Shacking up with tarantulas, scorpions, and ants would be a nightmare for most people. But for others, these creepy-crawlies are welcome companions and collectables.
Global demand for exotic pets is rising, fuelled by social media and a shift from traditional brick-and-mortar pet stores to online marketplaces. The pet trade now extends beyond well known species such as parrots, reptiles and fish to a wide variety of invertebrates (animals without backbones) – from both land and water.
In our new research, we explored the rapidly growing trade in land-based invertebrates across 23 Australian online pet stores and one popular classifieds website. We found an astonishing 264 species traded online – from spiders and scorpions, to beetles and snails. The most commonly advertised species were stick insects, tarantulas and ants – we found a staggering 57 species of ant for sale.
While most of the invertebrates were native to Australia, we also exposed trade in three highly invasive alien species. The white garden snail, the Asian tramp snail and the African big-headed ant all pose serious threats to Australia’s biosecurity. They threaten agriculture, forestry and even public health.
Our research is the first to reveal the scale and diversity of the invertebrate pet trade in Australia. It’s a fascinating insight into how a hobby or private passion can become both a biosecurity and conservation threat.
The threat of invasive species trade
Occasionally, exotic pets escape captivity, or are released by their owners.
Examples include the Mexican Red Rump Tarantula, now an established alien species in Florida, and the giant African land snail, which causes millions of dollars’ worth of damage to native plants and agricultural crops in many countries all over the world.
To avoid similar cases in Australia, we need better regulation and preventative measures. But why do people want to trade these species in the first place?
We found that some of the most sought-after species are considered “dangerous” and not recommended to be handled. Many of these species could inflict a painful bite or sting. Several are potentially lethal to humans.
Invertebrates are traded across the internet, including the dark web – where we found species such as goliath beetles and Chinese golden scorpions for sale. We also found native Australian invertebrates being traded at European wildlife expositions.
Invertebrates clearly make unique and fascinating pets. Now that we have a better understanding of the scale of the invertebrate pet trade, we must ensure it is managed appropriately.
We need to protect our native invertebrates
In the face of limited knowledge on population status and distribution, evaluating conservation risk for individual species is challenging.
The International Union for Conservation of Nature’s Red List of Threatened Species is the most comprehensive global database on the conservation status of wildlife. But almost all of the species (>90%) traded in our study had not had their conservation status evaluated by the IUCN.
Some species were advertised as “wild harvested”, meaning they were taken from the wild rather than bred in captivity. This is an immediate conservation concern for native Australian species, especially those with small population sizes and limited distribution.
Encouraging people to learn more about the invertebrate species in their area is essential for the conservation of global biodiversity. However, it is equally important to regulate their trade, in order to mitigate the associated risks to biosecurity and their conservation.
Is this trade legal or illegal?
The invertebrate trade in Australia is poorly regulated, and the line between what is considered legal or illegal is often unclear. However, collecting species from protected areas (such as national parks) without a permit is definitely illegal across Australia.
Almost half of all threatened species’ also range across privately owned land in Australia.
The extent of wild harvesting on both public and private land is largely unknown. But it is highly likely that illegal activity is occurring within Australia’s invertebrate trade.

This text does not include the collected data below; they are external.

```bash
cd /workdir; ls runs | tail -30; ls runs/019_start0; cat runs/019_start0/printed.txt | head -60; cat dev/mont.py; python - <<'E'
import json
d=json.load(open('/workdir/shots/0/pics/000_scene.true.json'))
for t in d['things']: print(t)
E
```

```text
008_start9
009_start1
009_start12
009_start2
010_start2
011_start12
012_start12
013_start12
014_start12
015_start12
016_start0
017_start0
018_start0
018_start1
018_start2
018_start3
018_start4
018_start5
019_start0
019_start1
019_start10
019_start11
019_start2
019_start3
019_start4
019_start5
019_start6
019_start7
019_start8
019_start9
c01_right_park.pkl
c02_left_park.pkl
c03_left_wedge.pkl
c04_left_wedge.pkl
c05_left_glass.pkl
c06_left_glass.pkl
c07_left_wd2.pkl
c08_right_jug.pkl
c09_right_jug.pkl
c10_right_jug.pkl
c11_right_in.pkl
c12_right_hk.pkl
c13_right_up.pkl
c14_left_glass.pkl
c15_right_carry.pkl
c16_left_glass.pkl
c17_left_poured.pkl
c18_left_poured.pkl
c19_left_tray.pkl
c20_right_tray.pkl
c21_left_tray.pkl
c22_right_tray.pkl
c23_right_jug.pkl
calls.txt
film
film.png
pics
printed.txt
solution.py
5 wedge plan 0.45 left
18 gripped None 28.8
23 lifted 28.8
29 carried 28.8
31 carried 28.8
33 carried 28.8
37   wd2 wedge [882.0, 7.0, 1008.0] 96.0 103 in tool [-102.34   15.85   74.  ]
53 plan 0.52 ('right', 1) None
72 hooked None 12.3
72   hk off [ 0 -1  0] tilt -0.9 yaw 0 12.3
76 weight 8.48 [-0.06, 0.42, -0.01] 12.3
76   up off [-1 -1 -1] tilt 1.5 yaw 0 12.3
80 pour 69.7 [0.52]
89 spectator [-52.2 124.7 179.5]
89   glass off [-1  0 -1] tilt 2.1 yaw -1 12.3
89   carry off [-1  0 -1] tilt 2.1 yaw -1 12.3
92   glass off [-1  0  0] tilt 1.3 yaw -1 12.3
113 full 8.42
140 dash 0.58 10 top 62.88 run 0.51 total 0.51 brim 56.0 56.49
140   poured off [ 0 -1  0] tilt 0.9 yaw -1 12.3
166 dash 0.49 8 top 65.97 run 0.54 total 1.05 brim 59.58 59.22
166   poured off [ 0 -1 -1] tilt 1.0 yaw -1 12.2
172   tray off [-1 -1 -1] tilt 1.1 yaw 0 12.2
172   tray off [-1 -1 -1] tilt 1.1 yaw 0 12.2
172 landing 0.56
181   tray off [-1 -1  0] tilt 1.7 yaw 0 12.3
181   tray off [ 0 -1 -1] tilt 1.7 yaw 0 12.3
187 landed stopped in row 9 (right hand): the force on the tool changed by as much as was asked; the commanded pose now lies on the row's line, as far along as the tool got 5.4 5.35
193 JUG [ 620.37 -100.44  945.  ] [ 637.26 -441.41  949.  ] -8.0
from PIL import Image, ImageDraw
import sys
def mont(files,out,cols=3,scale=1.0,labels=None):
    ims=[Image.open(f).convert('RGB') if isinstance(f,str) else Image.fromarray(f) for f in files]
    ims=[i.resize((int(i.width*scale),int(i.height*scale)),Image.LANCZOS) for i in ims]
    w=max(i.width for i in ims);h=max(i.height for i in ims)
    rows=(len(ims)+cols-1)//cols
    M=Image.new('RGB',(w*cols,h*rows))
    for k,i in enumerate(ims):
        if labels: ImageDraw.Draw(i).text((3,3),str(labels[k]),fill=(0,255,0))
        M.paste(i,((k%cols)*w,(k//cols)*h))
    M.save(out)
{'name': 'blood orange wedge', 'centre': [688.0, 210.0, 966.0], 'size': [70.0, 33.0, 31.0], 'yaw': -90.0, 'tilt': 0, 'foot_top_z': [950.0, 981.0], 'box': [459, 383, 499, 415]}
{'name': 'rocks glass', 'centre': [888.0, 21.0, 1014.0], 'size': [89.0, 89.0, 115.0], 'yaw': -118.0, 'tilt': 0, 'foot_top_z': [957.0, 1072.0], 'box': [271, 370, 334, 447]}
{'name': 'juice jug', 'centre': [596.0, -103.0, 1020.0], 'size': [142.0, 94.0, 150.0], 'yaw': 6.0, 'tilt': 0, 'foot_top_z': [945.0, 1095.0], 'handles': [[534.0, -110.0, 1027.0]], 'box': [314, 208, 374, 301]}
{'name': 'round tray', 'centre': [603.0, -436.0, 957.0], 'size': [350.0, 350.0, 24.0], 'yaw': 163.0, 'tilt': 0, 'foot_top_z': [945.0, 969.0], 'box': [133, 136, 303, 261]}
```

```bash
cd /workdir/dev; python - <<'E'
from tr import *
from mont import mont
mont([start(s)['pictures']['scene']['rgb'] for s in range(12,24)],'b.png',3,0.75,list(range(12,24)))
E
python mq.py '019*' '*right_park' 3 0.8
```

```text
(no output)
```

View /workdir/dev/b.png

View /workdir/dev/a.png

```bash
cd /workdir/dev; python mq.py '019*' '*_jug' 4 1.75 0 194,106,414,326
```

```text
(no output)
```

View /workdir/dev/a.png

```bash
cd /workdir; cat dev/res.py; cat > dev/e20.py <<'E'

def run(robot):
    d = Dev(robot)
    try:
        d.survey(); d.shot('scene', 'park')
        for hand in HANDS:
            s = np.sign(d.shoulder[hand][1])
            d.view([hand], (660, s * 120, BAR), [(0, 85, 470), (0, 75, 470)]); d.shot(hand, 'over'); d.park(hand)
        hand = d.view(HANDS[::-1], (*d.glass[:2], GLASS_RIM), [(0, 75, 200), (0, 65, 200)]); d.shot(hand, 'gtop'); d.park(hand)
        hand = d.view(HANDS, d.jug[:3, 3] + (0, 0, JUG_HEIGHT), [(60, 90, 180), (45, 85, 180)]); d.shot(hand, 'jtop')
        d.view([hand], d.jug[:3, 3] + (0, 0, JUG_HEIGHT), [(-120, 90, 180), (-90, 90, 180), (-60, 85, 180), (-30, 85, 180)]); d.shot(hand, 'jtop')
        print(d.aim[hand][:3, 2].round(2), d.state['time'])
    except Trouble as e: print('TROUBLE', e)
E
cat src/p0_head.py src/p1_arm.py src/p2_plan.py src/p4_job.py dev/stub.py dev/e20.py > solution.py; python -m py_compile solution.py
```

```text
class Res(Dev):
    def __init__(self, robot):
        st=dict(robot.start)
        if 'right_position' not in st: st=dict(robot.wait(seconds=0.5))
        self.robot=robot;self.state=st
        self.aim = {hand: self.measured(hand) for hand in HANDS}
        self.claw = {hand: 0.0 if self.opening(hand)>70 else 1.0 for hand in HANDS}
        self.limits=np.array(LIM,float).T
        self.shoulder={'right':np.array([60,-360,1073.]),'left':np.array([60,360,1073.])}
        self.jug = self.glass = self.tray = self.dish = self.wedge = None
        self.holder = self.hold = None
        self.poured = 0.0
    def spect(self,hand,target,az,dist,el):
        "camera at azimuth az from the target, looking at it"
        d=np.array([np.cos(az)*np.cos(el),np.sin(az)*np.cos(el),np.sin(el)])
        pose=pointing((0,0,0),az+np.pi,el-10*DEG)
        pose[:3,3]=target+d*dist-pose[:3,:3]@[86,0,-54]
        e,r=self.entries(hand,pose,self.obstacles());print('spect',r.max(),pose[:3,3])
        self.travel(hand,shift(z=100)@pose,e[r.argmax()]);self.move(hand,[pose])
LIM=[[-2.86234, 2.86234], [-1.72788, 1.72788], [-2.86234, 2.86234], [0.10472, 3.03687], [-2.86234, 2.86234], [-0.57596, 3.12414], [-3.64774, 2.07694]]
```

Legislation concerning the import and export of invertebrates across state borders exists to some extent, but varies, across all Australian states and territories. The number of species declared as pests and the level of penalties for transporting these species differs considerably. This reduces the credibility and effectiveness of biosecurity efforts.
Overall, the Australian legal system governing the domestic trade of invertebrates largely ignores the pet trade. The focus of compliance is almost exclusively on crop pests, ignoring the broader invertebrate pet trade. We think this has to change.
Barely scratching the surface
There are still many unknowns about the invertebrate pet trade. Our findings have only begun to scratch the surface of what is actually being traded in Australia.
Ongoing research will further explore the trade of invertebrates within Australian brick-and-mortar pet stores, at wildlife trade expositions, and within international wildlife seizure data.
Vital steps towards ensuring the preservation of Australia’s unique invertebrate biodiversity include strengthening regulations, encouraging responsible practices, and fostering collaboration – between researchers, hobbyists, and environmental biosecurity agencies.
Managing Australia’s online invertebrate trade is a delicate balancing act. We hope Australia’s growing trade in invertebrates can be managed to support best-practice conservation while promoting a greater connection to nature.